The Lesbian, Gay, Bisexual and Transgender Community Center, now on West 13th Street, is Grant’s starting point for any LGBTQ newbies to New York City. Much sleeker in appearance now, even with a coffee bar inside, the Center still offers one-stop shopping for social services, 12-step and other groups. (Grant once worked at the Community Health Project, which was once based at the Center. It’s now the Callen-Lorde Community Health Center, with locations in Manhattan, the Bronx and soon Brooklyn.)
She has sung with Lavender Light Gospel Choir, where she serves as co-chair and chorus manager, for nearly 30 years, focusing on her belief that God is love, and love is for everyone. Since Grant grew up in an accepting Church of England, she was determined to hold onto her faith in a more divisive US religious environment. (They are scheduled to sing during Pride weekend at the Center.)
The choir sings at the Good Friday service at Metropolitan Community Church’s New York City location, which was founded in 1972 when many mainstream churches would not welcome members of the LGBTQ community. (The denomination was founded in 1968.)
And she’ll still head to the Cubbyhole or Henrietta Hudson for a drink, a spot that charges less than the typicalNew York prices for its drinks, where baby dykes and veterans of the gay civil rights movement hang out, listen to tunes from the jukebox and talk about the tension between progress and remembering where you came from.
‘That’s progress’
In Brooklyn, where she lives, she and her friends will head to Ginger’s, a longtime lesbian bar in Park Slope, to play pool and hang out.
Grant marvels at the growth of the LGBTQ rights movement and all the progress the activists within the movement have made.
“We, for instance, can sit here on a Sunday afternoon and have this drink with each other and not worry that the police are going to come and raid this bar,” she said. “That’s progress.”
“We can get married. Undoubtedly, all of that is amazingly true.”
She hopes that some of these important institutions will survive the waves of gentrification and assimilation, as the Cubbyhole seems to have done.
“When I come in here, it almost feels like the LGBT bar that Cheers would be if it was an LGBT bar,” she said.
“I feel at home right away. And at the end of a long day sometimes you want to just have a drink with your people. So, it matters to me that there are pockets and businesses that are specifically for the LGBT community.”
‘People need to remember’
As they gather at the Cubbyhole, Grant and her friends hope that other lesbians, gay men, bisexual and transgender people – both white and people of color – will remember the battles long and hard fought. Those battles for civil rights and for a cure for AIDS are not over, they say.
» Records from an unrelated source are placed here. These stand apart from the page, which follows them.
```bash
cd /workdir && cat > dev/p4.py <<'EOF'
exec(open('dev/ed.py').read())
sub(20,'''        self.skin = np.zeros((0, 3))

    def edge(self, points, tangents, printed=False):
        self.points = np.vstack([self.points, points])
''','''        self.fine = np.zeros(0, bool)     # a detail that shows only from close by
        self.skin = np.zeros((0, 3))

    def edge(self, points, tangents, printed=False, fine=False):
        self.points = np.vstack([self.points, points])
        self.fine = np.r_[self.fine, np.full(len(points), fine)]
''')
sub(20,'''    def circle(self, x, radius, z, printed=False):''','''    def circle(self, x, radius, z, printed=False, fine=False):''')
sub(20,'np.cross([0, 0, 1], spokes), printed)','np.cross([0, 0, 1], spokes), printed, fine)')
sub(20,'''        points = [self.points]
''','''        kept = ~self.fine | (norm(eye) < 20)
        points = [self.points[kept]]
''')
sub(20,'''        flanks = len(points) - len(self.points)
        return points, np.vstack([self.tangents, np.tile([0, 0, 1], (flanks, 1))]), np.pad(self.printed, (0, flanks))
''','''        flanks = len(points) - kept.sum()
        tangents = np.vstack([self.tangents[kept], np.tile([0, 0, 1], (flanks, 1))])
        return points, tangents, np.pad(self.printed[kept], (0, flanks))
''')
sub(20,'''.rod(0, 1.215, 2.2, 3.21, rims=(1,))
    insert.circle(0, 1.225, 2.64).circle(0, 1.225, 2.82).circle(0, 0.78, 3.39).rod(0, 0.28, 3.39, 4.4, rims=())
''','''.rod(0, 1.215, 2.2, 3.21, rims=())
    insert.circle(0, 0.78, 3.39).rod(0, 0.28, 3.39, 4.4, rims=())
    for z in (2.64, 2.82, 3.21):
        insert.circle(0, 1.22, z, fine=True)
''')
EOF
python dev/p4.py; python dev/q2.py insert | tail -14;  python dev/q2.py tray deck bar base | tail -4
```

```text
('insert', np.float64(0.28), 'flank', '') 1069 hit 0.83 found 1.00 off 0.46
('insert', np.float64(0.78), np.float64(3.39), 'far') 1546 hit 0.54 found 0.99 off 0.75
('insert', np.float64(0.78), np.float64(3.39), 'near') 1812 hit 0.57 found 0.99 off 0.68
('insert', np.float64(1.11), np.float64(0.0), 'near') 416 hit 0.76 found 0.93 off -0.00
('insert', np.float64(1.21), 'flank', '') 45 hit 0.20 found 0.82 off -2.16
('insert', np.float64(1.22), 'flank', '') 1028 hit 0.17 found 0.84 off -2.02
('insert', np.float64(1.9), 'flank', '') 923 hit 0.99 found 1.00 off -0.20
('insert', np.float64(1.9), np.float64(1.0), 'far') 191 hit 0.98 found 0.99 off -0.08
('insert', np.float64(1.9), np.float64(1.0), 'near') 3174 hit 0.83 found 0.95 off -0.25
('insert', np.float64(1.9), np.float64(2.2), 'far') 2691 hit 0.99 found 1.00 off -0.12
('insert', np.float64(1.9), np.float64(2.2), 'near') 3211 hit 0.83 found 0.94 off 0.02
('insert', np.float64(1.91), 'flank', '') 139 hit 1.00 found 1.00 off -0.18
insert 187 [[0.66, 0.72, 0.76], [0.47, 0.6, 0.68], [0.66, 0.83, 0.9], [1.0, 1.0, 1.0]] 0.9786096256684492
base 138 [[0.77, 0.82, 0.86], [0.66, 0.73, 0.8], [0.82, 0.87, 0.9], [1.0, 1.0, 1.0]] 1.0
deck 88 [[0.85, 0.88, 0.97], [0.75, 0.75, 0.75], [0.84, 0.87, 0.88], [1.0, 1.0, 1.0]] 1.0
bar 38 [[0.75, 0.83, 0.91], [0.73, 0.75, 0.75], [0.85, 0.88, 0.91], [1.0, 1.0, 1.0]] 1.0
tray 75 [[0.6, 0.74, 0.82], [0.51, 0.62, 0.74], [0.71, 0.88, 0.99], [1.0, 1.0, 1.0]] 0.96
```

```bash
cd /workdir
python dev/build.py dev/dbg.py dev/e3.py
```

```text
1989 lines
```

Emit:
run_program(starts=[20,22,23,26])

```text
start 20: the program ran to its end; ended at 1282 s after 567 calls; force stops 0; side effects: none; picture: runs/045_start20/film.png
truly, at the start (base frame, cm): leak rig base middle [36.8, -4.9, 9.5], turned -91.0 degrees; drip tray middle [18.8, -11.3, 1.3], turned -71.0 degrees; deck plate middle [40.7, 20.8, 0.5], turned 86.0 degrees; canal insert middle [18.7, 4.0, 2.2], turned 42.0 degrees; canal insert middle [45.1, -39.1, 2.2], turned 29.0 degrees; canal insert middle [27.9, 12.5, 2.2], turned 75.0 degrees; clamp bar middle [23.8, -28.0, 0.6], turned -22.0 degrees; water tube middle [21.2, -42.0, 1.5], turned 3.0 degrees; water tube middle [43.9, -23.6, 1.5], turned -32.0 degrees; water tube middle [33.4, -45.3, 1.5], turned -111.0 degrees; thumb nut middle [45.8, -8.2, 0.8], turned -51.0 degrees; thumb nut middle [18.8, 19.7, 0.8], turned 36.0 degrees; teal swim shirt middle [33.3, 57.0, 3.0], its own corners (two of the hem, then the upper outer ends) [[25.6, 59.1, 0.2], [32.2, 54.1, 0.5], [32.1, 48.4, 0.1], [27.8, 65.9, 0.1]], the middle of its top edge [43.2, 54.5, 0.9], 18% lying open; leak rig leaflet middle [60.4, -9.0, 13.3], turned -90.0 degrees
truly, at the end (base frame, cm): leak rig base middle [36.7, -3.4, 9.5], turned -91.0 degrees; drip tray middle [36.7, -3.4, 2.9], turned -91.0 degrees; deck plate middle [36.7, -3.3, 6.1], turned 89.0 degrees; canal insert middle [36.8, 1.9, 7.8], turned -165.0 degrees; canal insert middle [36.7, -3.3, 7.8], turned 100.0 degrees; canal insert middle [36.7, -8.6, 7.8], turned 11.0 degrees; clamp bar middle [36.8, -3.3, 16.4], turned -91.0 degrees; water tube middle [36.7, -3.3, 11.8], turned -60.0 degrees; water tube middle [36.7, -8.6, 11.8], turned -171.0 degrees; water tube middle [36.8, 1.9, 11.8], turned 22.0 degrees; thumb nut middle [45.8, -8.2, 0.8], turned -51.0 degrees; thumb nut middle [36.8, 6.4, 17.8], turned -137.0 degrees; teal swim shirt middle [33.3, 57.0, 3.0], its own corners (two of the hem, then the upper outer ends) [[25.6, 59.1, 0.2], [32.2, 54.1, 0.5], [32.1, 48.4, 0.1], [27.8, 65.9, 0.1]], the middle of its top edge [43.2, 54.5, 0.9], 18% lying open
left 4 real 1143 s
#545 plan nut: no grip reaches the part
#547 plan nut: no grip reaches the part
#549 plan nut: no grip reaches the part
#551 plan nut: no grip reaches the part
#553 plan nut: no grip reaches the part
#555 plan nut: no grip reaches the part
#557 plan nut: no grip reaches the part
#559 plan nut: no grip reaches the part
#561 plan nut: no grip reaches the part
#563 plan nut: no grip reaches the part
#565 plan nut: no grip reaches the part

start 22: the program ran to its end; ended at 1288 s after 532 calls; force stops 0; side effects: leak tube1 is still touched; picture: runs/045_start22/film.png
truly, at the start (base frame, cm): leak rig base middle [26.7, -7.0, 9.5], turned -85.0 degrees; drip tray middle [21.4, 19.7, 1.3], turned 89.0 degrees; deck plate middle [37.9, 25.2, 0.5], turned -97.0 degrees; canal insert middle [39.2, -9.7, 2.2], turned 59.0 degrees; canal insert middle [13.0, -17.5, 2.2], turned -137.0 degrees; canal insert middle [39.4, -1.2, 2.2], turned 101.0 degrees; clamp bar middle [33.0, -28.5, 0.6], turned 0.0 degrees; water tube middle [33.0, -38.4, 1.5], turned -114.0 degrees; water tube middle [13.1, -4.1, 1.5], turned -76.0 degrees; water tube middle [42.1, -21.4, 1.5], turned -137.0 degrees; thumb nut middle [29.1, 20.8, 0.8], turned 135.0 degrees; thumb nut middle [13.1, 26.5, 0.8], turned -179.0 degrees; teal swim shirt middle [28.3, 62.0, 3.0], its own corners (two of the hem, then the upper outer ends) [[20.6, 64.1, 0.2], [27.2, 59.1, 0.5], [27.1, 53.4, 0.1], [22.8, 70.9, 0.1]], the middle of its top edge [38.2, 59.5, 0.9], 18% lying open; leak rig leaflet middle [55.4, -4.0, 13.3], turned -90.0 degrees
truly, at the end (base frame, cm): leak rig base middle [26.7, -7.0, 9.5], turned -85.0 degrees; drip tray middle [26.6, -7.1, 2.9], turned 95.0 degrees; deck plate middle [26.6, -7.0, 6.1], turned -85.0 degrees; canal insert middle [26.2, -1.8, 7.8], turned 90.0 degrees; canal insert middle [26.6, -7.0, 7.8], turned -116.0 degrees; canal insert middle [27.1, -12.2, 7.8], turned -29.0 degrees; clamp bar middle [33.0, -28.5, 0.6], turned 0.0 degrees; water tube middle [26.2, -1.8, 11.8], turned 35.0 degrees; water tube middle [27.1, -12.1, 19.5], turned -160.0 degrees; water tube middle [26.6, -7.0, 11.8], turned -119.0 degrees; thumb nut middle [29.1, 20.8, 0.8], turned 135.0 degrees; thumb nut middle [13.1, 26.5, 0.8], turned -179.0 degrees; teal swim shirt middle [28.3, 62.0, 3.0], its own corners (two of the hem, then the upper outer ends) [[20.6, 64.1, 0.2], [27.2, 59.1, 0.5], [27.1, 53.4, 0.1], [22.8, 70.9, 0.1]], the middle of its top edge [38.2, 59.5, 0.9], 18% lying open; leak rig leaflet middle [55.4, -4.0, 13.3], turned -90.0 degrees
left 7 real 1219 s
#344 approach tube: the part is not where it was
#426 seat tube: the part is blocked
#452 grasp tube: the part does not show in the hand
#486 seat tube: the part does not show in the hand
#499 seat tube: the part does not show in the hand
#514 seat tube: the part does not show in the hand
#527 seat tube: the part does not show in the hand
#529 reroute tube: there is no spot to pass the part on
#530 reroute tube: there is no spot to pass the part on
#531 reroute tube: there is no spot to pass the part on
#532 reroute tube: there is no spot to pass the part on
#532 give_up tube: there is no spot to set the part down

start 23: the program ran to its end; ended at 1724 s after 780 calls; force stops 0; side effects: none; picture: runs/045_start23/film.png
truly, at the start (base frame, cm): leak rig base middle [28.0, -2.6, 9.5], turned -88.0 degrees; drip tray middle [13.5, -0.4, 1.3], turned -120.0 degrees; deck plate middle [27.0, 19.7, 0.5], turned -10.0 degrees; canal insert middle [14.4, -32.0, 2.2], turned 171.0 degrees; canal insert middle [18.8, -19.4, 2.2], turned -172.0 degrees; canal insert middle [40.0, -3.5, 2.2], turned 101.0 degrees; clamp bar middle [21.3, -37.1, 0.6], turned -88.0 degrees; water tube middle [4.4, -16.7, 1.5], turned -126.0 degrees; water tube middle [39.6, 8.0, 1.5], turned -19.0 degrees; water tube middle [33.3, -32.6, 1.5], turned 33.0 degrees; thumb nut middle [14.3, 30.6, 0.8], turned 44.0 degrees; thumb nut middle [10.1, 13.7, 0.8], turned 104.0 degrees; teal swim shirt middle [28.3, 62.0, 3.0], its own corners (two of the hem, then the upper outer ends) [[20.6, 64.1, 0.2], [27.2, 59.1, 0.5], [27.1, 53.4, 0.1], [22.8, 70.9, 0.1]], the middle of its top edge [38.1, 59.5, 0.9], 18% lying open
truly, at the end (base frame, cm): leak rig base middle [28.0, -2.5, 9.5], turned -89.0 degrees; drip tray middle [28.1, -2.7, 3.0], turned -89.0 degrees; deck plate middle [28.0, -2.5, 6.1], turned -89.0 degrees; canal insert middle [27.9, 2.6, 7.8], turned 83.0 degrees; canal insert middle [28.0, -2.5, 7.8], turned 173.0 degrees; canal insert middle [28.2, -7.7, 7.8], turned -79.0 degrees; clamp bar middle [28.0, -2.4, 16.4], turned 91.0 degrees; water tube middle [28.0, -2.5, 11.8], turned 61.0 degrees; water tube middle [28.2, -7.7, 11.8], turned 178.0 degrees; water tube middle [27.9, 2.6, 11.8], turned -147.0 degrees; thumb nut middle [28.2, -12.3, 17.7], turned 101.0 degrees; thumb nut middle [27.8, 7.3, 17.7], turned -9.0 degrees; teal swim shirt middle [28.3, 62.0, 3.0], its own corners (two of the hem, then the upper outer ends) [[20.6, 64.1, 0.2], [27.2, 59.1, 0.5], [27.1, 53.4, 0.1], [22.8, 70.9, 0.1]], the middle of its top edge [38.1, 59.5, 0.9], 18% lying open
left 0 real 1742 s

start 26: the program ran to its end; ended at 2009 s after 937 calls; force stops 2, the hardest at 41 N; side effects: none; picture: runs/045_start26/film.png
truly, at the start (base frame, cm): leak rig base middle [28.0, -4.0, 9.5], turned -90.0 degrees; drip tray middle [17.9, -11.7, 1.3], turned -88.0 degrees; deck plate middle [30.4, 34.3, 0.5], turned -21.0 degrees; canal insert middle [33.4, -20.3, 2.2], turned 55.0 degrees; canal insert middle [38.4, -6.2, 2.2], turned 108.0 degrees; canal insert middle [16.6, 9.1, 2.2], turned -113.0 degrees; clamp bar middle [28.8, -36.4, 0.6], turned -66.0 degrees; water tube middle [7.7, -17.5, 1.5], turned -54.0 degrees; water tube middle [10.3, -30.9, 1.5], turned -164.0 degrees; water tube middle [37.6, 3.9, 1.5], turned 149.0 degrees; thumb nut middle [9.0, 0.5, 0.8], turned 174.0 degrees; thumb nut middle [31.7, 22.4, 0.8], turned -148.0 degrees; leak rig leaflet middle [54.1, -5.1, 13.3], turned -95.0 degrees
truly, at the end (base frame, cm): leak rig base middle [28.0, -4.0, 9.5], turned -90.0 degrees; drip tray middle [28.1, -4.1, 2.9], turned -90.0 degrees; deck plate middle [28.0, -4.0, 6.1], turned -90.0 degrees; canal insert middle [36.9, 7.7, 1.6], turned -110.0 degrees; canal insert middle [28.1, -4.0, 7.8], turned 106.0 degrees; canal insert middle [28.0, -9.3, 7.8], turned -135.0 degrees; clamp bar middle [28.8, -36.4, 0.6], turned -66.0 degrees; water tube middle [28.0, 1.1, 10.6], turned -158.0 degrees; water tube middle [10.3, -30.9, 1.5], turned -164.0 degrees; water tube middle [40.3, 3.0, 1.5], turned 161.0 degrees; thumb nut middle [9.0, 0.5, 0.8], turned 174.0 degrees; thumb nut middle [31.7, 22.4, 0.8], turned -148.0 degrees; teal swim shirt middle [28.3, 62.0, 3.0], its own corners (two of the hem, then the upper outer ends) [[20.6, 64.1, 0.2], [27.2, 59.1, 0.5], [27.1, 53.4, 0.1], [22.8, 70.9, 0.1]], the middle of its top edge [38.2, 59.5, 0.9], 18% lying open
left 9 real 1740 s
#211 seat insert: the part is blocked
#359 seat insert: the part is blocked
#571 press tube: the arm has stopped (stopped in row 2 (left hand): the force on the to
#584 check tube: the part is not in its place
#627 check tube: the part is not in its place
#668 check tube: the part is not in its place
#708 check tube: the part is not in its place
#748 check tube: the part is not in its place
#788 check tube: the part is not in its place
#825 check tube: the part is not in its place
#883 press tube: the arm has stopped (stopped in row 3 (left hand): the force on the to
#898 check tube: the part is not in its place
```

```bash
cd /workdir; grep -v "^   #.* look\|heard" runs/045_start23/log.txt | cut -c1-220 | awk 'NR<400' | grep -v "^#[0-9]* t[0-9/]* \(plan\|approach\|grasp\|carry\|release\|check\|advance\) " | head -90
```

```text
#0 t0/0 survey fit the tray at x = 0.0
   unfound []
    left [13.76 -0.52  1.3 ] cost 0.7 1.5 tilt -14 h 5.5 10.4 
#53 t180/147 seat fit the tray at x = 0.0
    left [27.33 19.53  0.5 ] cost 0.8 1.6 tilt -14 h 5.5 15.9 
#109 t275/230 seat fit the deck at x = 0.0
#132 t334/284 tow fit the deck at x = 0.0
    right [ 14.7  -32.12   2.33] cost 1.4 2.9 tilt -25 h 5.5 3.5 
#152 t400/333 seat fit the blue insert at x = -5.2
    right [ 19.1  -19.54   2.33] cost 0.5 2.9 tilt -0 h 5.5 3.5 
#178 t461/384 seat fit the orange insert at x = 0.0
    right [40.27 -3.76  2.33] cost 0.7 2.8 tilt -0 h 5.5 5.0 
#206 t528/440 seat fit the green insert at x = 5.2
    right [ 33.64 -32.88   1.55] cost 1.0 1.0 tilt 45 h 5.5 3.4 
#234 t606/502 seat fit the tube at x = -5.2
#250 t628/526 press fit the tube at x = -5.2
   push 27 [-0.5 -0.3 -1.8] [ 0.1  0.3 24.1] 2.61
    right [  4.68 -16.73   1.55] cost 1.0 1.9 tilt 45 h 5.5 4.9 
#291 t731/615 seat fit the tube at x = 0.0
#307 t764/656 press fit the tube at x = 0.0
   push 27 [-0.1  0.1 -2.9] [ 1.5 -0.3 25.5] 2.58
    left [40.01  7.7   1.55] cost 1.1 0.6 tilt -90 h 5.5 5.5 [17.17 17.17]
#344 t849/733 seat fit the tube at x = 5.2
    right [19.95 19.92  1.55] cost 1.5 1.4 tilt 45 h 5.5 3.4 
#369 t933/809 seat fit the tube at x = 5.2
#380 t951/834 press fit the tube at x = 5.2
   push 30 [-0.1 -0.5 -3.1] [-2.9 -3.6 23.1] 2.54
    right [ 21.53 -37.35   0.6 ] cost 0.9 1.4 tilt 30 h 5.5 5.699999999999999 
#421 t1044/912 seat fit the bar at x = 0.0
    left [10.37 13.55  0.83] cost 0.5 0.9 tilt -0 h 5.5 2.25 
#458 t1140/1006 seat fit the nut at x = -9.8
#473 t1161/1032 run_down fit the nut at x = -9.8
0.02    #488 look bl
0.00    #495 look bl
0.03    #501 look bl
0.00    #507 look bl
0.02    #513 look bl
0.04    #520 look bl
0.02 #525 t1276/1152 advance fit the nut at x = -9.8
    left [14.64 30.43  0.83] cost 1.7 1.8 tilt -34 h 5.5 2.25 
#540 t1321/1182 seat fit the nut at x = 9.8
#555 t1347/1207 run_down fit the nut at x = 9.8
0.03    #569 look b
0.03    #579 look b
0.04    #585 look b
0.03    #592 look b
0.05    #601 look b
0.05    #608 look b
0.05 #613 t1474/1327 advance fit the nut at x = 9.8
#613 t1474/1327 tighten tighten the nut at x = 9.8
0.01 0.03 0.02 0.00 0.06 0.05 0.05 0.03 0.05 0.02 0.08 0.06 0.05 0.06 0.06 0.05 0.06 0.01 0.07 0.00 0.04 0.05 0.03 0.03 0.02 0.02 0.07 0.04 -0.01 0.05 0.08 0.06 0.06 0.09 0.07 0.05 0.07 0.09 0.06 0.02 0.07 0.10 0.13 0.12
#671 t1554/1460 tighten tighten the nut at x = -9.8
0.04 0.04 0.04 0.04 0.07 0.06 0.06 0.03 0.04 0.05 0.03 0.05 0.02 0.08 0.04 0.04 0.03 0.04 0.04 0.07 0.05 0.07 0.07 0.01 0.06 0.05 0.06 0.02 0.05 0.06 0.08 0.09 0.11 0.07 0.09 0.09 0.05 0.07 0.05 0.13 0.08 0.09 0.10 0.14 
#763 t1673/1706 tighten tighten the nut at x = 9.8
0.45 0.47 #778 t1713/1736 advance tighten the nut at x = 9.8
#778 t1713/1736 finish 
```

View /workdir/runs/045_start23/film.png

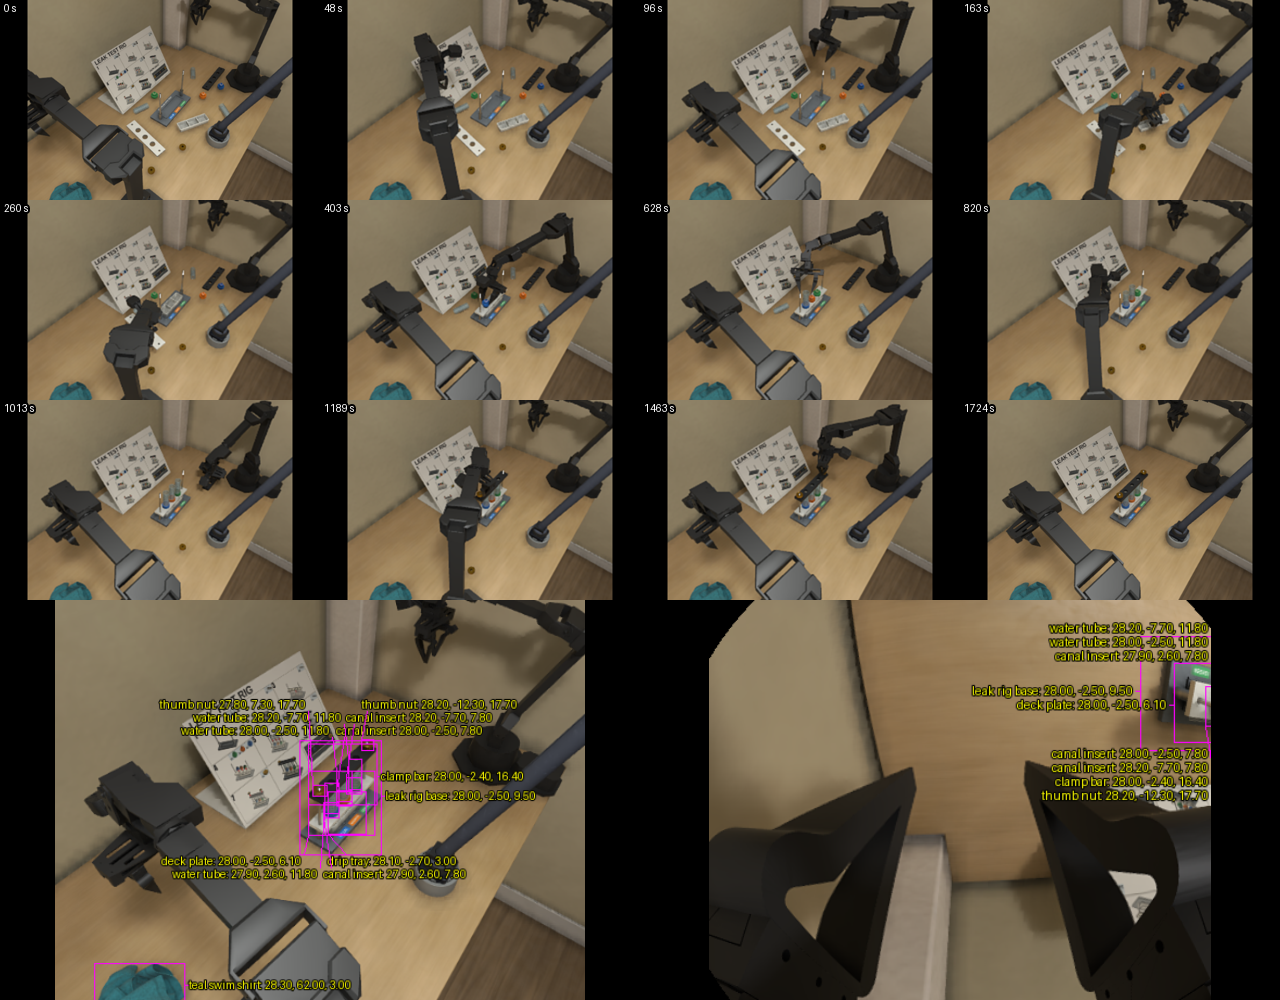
“Despite all the strides that we’ve made, and the fact that we’re in a much better place now in so many ways, we had to fight to get here. And there was a way that we got here, and people need to remember how that happened.”
And there’s still a fight, she says, noting all the recent violence against transgender people, including the murders of Chynal Lindsey and Muhlaysia Booker in Dallas.
“It’s not like violence against us has stopped,” she said. “It’s not like we’re completely accepted.”